Engaged in these pursuits he would
neglect the work immediately in hand, sitting somewhat
slackly on the form and projecting himself in a manner
tempting to a schoolmaster with a cane…. And
twice he had books confiscated.
Recalled to the realities of life,
he would rub himself or sigh deeply as the occasion
required, and resume his attempts to write as good
as copperplate. He hated writing; the ink always
crept up his fingers and the smell of ink offended
him. And he was filled with unexpressed doubts.
Why should writing slope down from right to
left? Why should downstrokes be thick and upstrokes
thin? Why should the handle of one’s
pen point over one’s right shoulder?
His copy books towards the end foreshadowed
his destiny and took the form of commercial documents.
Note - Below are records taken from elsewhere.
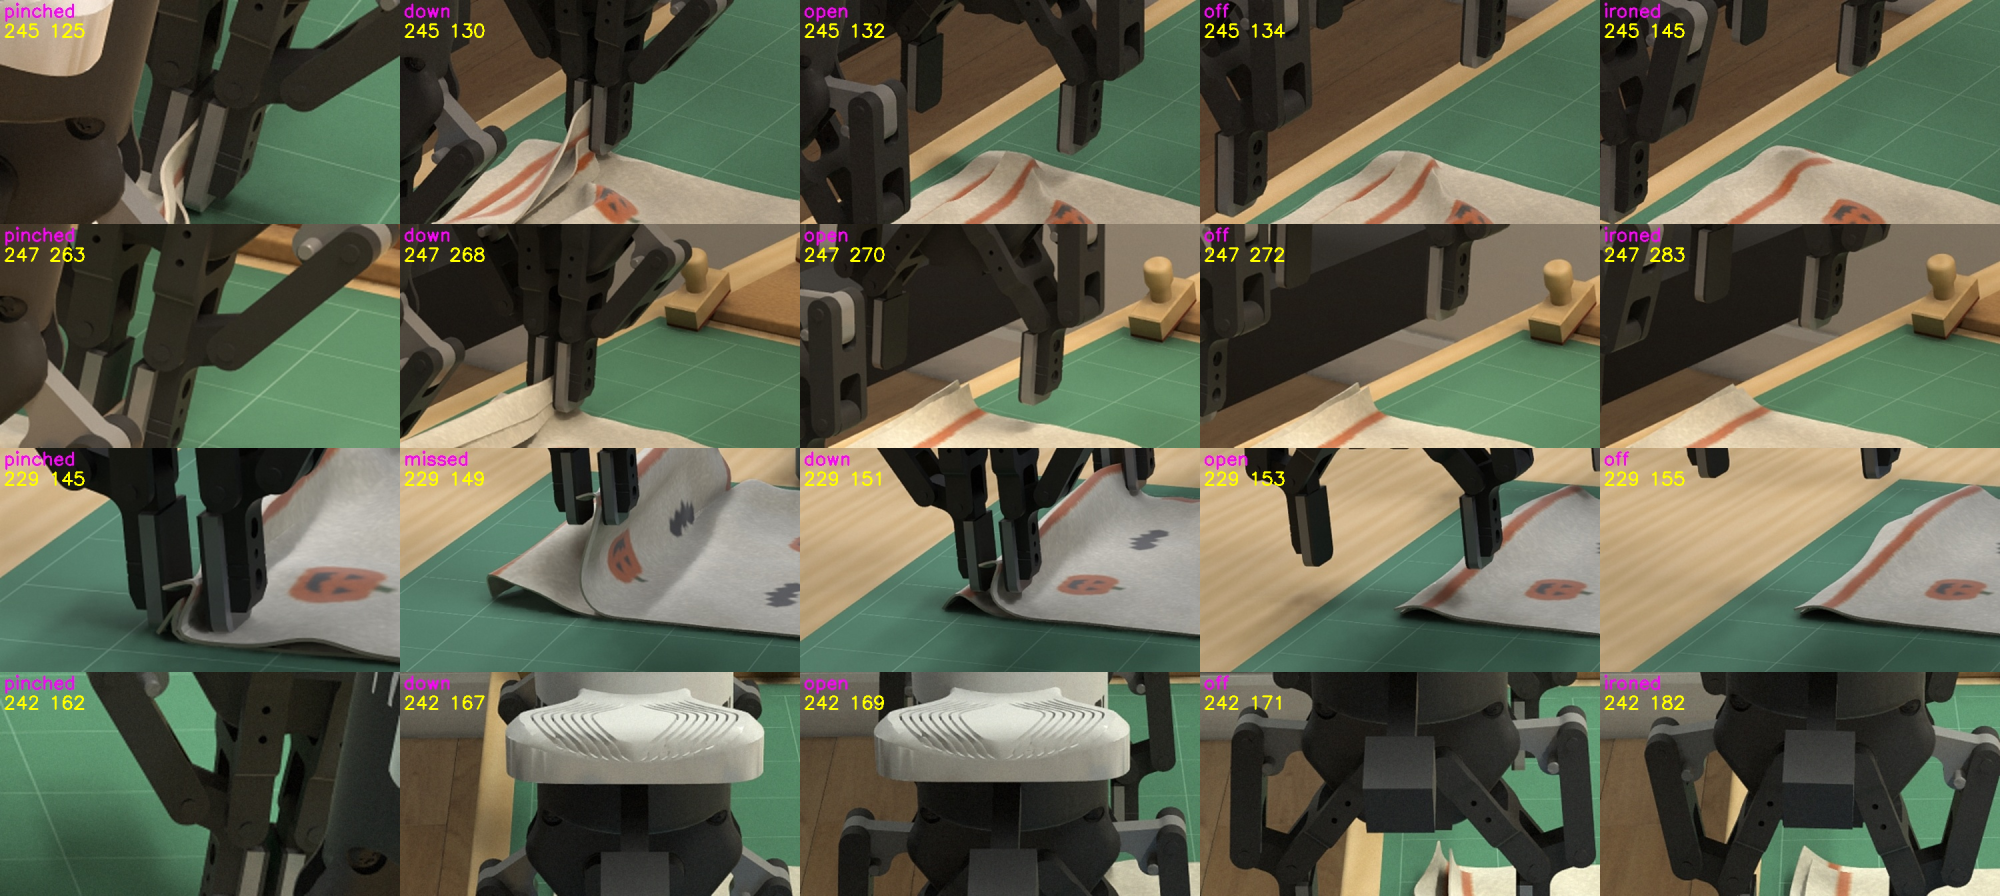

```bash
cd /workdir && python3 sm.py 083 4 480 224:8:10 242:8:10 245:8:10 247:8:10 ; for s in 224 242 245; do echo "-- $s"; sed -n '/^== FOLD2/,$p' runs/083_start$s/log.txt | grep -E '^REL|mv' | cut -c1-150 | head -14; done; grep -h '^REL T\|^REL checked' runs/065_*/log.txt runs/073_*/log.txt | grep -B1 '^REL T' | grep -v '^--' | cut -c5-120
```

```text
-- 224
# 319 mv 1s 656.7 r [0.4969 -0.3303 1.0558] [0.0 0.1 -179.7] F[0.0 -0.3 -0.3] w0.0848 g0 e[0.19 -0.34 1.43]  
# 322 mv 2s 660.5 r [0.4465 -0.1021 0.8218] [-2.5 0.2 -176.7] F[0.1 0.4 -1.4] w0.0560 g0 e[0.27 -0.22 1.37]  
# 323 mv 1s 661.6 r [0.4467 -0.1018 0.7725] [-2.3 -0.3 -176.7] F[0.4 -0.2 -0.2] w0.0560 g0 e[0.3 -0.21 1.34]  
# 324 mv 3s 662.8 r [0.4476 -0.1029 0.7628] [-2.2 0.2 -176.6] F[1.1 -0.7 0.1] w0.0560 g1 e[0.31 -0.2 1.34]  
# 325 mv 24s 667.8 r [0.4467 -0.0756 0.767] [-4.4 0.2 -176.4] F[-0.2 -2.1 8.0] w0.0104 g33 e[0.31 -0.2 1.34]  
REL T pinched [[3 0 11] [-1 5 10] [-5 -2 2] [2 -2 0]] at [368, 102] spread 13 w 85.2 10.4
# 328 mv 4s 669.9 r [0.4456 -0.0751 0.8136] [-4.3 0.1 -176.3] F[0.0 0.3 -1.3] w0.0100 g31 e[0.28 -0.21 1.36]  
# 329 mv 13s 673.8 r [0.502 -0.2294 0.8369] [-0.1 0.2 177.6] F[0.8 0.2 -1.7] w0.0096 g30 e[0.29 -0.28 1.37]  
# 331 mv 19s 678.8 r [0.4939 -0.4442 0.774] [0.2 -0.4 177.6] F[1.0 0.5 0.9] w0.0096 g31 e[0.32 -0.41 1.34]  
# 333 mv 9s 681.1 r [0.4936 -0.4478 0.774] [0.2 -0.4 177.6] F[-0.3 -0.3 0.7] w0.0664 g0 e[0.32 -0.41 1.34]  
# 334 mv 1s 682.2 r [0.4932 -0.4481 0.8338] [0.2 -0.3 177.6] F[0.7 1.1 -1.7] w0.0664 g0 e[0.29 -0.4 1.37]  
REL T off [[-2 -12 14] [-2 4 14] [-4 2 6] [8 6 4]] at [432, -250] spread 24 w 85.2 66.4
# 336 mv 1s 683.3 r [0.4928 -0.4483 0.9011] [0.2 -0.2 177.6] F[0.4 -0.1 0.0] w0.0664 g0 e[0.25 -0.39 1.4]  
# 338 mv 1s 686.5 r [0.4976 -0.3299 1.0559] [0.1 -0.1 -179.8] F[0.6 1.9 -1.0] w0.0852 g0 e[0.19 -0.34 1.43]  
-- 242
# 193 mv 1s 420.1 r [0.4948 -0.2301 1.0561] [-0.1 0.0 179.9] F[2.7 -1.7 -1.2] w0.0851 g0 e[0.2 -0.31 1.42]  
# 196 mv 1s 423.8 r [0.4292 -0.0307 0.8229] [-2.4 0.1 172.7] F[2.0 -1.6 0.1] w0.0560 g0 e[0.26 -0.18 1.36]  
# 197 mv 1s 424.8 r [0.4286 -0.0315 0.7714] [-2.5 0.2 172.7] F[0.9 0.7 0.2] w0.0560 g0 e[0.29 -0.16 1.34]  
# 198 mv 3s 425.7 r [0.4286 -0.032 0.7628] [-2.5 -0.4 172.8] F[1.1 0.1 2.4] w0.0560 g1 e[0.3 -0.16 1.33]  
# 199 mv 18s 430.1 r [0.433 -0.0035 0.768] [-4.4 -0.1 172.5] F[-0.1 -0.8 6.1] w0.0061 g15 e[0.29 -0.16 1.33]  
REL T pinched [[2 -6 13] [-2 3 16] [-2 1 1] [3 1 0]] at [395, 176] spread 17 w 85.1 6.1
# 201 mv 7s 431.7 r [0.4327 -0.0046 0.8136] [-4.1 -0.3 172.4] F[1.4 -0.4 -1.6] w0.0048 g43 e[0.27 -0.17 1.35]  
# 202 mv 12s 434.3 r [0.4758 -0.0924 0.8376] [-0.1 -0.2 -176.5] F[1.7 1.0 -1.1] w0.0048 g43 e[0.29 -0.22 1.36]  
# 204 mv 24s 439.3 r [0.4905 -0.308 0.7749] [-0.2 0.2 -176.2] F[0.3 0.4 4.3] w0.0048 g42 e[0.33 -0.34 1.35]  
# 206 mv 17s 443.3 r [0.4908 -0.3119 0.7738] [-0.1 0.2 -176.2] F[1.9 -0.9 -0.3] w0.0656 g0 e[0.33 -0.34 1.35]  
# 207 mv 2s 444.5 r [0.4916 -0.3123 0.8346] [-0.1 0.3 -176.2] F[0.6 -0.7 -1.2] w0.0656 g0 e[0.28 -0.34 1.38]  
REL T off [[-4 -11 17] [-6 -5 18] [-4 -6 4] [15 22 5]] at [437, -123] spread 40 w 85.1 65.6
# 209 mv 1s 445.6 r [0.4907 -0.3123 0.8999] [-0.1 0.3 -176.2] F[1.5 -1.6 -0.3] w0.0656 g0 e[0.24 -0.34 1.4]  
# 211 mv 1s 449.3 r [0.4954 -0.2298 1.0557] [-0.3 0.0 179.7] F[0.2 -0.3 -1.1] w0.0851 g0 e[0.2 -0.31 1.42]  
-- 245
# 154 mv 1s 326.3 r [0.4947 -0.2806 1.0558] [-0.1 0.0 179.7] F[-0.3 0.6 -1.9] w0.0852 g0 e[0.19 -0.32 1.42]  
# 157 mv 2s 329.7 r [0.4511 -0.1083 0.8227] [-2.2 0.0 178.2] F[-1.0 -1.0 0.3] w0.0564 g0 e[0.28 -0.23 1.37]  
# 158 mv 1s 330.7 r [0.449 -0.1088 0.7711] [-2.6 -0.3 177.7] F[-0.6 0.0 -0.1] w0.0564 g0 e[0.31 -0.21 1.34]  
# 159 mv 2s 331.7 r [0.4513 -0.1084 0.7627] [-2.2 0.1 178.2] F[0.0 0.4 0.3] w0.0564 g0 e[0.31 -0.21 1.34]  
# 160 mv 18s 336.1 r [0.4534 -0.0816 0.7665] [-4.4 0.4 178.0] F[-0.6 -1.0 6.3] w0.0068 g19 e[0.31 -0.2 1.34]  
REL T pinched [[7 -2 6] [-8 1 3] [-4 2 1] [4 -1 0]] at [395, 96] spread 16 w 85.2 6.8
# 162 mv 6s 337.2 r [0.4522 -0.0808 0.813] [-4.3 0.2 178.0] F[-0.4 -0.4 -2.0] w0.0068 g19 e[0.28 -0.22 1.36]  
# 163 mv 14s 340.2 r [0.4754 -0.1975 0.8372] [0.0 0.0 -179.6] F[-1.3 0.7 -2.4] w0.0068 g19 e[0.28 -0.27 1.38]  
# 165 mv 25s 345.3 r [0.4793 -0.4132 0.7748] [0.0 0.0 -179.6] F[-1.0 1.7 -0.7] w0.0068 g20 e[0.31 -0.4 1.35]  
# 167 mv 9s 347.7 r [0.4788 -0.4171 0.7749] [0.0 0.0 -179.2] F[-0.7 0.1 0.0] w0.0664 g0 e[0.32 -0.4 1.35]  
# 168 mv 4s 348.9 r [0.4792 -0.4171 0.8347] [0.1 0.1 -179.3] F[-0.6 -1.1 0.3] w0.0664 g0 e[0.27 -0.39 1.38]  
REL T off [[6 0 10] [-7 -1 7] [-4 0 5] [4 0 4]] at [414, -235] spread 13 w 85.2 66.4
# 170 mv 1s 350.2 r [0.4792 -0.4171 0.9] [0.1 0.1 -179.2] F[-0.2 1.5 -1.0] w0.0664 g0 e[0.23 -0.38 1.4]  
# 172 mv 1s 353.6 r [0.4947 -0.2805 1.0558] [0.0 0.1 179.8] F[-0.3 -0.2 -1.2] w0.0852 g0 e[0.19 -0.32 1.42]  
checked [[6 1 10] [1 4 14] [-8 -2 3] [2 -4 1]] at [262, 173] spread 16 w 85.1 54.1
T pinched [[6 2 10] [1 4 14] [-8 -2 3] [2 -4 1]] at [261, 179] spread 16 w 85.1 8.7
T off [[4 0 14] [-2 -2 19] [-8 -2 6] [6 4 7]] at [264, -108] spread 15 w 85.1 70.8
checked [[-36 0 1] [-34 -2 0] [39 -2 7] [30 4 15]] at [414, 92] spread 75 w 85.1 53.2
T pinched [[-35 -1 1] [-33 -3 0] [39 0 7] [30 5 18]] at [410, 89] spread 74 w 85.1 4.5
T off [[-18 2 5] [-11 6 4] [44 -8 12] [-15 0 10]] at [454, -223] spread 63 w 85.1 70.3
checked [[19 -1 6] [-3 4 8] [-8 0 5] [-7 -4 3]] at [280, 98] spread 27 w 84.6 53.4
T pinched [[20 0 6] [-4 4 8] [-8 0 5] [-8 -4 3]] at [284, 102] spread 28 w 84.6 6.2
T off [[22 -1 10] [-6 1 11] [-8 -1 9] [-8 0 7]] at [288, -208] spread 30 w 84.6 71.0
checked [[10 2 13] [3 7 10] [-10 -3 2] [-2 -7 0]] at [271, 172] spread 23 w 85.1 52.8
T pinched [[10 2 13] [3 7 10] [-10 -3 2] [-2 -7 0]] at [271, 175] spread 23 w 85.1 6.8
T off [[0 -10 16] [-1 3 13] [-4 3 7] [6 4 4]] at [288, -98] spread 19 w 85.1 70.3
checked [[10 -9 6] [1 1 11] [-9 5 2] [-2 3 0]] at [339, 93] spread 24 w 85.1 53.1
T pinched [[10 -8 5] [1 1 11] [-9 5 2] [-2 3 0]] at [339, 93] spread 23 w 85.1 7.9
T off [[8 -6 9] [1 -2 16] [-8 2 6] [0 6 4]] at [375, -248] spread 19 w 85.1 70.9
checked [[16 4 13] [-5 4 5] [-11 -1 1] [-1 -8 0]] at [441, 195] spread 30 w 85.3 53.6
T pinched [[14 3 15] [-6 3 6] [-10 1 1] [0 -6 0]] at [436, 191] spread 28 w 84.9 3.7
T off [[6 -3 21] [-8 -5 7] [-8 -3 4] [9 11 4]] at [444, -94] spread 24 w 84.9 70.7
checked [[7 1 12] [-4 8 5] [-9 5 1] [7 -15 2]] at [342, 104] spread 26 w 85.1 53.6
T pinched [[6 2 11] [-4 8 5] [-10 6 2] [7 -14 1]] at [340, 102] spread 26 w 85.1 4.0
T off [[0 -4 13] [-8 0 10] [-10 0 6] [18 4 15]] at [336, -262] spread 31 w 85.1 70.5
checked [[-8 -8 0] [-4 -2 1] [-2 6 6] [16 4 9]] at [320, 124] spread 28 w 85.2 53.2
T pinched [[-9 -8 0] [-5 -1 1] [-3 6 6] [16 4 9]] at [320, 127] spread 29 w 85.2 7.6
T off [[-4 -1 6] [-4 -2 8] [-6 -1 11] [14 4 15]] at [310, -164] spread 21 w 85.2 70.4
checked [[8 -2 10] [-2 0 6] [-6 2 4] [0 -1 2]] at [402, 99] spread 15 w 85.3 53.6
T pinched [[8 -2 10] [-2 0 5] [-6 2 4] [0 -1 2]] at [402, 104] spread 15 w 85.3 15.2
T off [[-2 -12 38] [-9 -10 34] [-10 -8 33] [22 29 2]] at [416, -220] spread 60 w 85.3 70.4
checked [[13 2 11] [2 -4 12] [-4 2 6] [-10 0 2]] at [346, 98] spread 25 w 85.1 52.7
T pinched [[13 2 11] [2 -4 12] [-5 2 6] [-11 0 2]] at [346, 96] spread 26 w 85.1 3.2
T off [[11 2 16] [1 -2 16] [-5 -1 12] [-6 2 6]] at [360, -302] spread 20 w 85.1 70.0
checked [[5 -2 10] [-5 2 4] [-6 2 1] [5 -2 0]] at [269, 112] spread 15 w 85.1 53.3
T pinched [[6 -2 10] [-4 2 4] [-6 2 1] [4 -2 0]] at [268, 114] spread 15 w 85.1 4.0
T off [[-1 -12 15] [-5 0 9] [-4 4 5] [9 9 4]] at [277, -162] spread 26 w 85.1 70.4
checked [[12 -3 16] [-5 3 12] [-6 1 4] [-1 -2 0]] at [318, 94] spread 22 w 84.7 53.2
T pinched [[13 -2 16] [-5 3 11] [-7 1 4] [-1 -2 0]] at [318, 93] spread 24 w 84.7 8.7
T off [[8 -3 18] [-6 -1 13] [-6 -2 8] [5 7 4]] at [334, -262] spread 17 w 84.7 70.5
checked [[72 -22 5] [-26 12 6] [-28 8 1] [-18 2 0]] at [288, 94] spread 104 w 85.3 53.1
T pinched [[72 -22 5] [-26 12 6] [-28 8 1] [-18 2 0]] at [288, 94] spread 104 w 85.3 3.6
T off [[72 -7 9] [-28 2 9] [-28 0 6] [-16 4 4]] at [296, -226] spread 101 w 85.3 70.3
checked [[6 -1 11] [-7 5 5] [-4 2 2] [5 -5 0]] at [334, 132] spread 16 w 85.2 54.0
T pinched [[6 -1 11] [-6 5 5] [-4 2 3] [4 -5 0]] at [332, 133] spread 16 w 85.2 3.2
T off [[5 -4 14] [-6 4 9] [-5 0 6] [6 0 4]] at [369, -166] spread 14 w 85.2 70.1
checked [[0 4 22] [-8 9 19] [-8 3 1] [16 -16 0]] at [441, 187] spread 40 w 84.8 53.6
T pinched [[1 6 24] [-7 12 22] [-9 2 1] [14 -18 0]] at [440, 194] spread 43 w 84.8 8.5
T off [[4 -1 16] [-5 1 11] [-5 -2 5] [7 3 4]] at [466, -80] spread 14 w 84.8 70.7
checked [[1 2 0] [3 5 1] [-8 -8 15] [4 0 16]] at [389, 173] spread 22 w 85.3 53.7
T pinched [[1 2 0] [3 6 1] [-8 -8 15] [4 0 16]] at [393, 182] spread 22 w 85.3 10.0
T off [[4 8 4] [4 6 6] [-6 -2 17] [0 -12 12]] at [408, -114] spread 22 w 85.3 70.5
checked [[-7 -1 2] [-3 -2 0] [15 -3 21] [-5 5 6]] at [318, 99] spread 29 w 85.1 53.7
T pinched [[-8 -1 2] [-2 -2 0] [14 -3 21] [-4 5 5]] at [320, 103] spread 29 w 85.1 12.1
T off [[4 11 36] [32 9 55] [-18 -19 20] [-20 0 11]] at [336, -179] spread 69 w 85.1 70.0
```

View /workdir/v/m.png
“Dear Sir,” they ran, “Referring
to your esteemed order of the 26th ult., we beg to
inform you,” and so on.
The compression of Mr. Polly’s
mind and soul in the educational institutions of his
time, was terminated abruptly by his father between
his fourteenth and fifteenth birthday. His father—who
had long since forgotten the time when his son’s
little limbs seemed to have come straight from God’s
hand, and when he had kissed five minute toe-nails
in a rapture of loving tenderness—remarked:
“It’s time that dratted
boy did something for a living.”
And a month or so later Mr. Polly
began that career in business that led him at last
to the sole proprietorship of a bankrupt outfitter’s
shop—and to the stile on which he was sitting.